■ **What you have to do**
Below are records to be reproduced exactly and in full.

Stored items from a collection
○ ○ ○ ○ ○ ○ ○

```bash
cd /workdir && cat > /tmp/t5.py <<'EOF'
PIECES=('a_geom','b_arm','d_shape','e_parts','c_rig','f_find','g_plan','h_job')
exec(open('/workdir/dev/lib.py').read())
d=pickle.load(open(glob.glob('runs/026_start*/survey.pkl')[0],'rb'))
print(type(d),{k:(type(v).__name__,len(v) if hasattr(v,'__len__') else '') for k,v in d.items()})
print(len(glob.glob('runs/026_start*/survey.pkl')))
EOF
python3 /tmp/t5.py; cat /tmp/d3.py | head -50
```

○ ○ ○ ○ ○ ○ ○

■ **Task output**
```bash
cd /workdir && cat > /tmp/t5.py <<'EOF'
PIECES=('a_geom','b_arm','d_shape','e_parts','c_rig','f_find','g_plan','h_job')
exec(open('/workdir/dev/lib.py').read())
d=pickle.load(open(glob.glob('runs/026_start*/survey.pkl')[0],'rb'))
print(type(d),{k:(type(v).__name__,len(v) if hasattr(v,'__len__') else '') for k,v in d.items()})
print(len(glob.glob('runs/026_start*/survey.pkl')))
EOF
python3 /tmp/t5.py; cat /tmp/d3.py | head -50
```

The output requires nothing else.